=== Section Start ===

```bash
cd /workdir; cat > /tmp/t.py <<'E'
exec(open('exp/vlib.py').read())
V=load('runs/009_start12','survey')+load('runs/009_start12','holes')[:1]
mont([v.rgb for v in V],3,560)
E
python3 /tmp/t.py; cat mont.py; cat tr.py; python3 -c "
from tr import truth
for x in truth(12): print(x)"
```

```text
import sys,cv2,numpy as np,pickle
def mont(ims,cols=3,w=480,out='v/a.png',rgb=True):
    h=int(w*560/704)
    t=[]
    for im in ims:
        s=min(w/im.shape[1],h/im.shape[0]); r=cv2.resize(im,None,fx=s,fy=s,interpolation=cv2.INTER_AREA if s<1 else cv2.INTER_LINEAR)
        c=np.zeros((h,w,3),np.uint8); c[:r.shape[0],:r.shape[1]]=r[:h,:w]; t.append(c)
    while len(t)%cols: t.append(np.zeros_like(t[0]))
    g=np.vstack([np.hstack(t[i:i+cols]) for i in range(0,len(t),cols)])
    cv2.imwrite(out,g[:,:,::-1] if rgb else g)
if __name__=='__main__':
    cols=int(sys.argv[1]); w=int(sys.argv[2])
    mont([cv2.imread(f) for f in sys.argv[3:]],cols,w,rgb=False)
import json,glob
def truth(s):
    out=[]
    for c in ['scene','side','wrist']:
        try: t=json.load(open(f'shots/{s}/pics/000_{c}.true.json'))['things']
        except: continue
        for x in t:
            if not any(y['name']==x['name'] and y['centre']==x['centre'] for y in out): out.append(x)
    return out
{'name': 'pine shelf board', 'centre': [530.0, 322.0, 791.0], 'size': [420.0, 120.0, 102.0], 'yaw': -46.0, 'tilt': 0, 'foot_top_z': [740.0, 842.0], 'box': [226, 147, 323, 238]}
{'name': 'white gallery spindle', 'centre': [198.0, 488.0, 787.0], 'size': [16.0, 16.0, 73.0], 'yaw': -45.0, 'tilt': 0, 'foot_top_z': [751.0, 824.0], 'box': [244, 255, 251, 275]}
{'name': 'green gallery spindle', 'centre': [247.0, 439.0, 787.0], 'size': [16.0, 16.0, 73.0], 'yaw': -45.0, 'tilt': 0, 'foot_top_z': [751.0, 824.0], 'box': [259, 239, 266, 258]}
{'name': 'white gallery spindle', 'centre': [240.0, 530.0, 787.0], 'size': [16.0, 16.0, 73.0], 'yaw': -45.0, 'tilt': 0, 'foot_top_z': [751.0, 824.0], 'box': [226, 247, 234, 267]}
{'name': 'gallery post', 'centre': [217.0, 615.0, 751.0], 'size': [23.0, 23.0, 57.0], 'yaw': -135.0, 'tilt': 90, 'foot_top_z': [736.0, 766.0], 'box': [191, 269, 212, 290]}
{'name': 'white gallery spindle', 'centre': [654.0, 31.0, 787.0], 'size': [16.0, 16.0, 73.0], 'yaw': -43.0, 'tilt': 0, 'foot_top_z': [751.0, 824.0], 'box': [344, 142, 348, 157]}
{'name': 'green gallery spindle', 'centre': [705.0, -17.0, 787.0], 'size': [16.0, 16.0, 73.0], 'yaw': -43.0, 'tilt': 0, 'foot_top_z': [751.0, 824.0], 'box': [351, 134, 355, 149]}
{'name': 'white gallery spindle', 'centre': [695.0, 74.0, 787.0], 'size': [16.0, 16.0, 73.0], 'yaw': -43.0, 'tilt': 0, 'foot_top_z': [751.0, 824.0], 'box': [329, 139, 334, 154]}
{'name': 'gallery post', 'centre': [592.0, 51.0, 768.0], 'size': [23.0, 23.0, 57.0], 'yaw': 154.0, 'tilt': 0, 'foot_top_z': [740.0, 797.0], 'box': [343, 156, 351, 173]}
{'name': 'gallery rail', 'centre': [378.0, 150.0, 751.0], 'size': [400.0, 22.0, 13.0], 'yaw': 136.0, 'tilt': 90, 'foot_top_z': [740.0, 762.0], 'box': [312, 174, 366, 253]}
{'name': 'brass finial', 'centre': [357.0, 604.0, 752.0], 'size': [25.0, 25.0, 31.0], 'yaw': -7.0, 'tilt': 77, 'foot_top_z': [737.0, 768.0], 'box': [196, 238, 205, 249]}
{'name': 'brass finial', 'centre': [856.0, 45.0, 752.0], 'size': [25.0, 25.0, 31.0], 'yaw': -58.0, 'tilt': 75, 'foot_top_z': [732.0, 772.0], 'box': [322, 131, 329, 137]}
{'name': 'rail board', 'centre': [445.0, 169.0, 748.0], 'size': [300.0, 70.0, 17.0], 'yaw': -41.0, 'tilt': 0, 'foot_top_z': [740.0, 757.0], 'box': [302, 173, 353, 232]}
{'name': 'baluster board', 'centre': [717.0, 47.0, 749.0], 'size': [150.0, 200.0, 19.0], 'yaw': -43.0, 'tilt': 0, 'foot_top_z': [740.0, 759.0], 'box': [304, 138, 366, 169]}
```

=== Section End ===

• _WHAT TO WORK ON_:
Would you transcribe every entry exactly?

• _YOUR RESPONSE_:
```bash
cd /workdir; cat > /tmp/t.py <<'E'
exec(open('exp/vlib.py').read())
V=load('runs/009_start12','survey')+load('runs/009_start12','holes')[:1]
mont([v.rgb for v in V],3,560)
E
python3 /tmp/t.py; cat mont.py; cat tr.py; python3 -c "
from tr import truth
for x in truth(12): print(x)"
```

```text
import sys,cv2,numpy as np,pickle
def mont(ims,cols=3,w=480,out='v/a.png',rgb=True):
    h=int(w*560/704)
    t=[]
    for im in ims:
        s=min(w/im.shape[1],h/im.shape[0]); r=cv2.resize(im,None,fx=s,fy=s,interpolation=cv2.INTER_AREA if s<1 else cv2.INTER_LINEAR)
        c=np.zeros((h,w,3),np.uint8); c[:r.shape[0],:r.shape[1]]=r[:h,:w]; t.append(c)
    while len(t)%cols: t.append(np.zeros_like(t[0]))
    g=np.vstack([np.hstack(t[i:i+cols]) for i in range(0,len(t),cols)])
    cv2.imwrite(out,g[:,:,::-1] if rgb else g)
if __name__=='__main__':
    cols=int(sys.argv[1]); w=int(sys.argv[2])
    mont([cv2.imread(f) for f in sys.argv[3:]],cols,w,rgb=False)
import json,glob
def truth(s):
    out=[]
    for c in ['scene','side','wrist']:
        try: t=json.load(open(f'shots/{s}/pics/000_{c}.true.json'))['things']
        except: continue
        for x in t:
            if not any(y['name']==x['name'] and y['centre']==x['centre'] for y in out): out.append(x)
    return out
{'name': 'pine shelf board', 'centre': [530.0, 322.0, 791.0], 'size': [420.0, 120.0, 102.0], 'yaw': -46.0, 'tilt': 0, 'foot_top_z': [740.0, 842.0], 'box': [226, 147, 323, 238]}
{'name': 'white gallery spindle', 'centre': [198.0, 488.0, 787.0], 'size': [16.0, 16.0, 73.0], 'yaw': -45.0, 'tilt': 0, 'foot_top_z': [751.0, 824.0], 'box': [244, 255, 251, 275]}
{'name': 'green gallery spindle', 'centre': [247.0, 439.0, 787.0], 'size': [16.0, 16.0, 73.0], 'yaw': -45.0, 'tilt': 0, 'foot_top_z': [751.0, 824.0], 'box': [259, 239, 266, 258]}
{'name': 'white gallery spindle', 'centre': [240.0, 530.0, 787.0], 'size': [16.0, 16.0, 73.0], 'yaw': -45.0, 'tilt': 0, 'foot_top_z': [751.0, 824.0], 'box': [226, 247, 234, 267]}
{'name': 'gallery post', 'centre': [217.0, 615.0, 751.0], 'size': [23.0, 23.0, 57.0], 'yaw': -135.0, 'tilt': 90, 'foot_top_z': [736.0, 766.0], 'box': [191, 269, 212, 290]}
{'name': 'white gallery spindle', 'centre': [654.0, 31.0, 787.0], 'size': [16.0, 16.0, 73.0], 'yaw': -43.0, 'tilt': 0, 'foot_top_z': [751.0, 824.0], 'box': [344, 142, 348, 157]}
{'name': 'green gallery spindle', 'centre': [705.0, -17.0, 787.0], 'size': [16.0, 16.0, 73.0], 'yaw': -43.0, 'tilt': 0, 'foot_top_z': [751.0, 824.0], 'box': [351, 134, 355, 149]}
{'name': 'white gallery spindle', 'centre': [695.0, 74.0, 787.0], 'size': [16.0, 16.0, 73.0], 'yaw': -43.0, 'tilt': 0, 'foot_top_z': [751.0, 824.0], 'box': [329, 139, 334, 154]}
{'name': 'gallery post', 'centre': [592.0, 51.0, 768.0], 'size': [23.0, 23.0, 57.0], 'yaw': 154.0, 'tilt': 0, 'foot_top_z': [740.0, 797.0], 'box': [343, 156, 351, 173]}
{'name': 'gallery rail', 'centre': [378.0, 150.0, 751.0], 'size': [400.0, 22.0, 13.0], 'yaw': 136.0, 'tilt': 90, 'foot_top_z': [740.0, 762.0], 'box': [312, 174, 366, 253]}
{'name': 'brass finial', 'centre': [357.0, 604.0, 752.0], 'size': [25.0, 25.0, 31.0], 'yaw': -7.0, 'tilt': 77, 'foot_top_z': [737.0, 768.0], 'box': [196, 238, 205, 249]}
{'name': 'brass finial', 'centre': [856.0, 45.0, 752.0], 'size': [25.0, 25.0, 31.0], 'yaw': -58.0, 'tilt': 75, 'foot_top_z': [732.0, 772.0], 'box': [322, 131, 329, 137]}
{'name': 'rail board', 'centre': [445.0, 169.0, 748.0], 'size': [300.0, 70.0, 17.0], 'yaw': -41.0, 'tilt': 0, 'foot_top_z': [740.0, 757.0], 'box': [302, 173, 353, 232]}
{'name': 'baluster board', 'centre': [717.0, 47.0, 749.0], 'size': [150.0, 200.0, 19.0], 'yaw': -43.0, 'tilt': 0, 'foot_top_z': [740.0, 759.0], 'box': [304, 138, 366, 169]}
```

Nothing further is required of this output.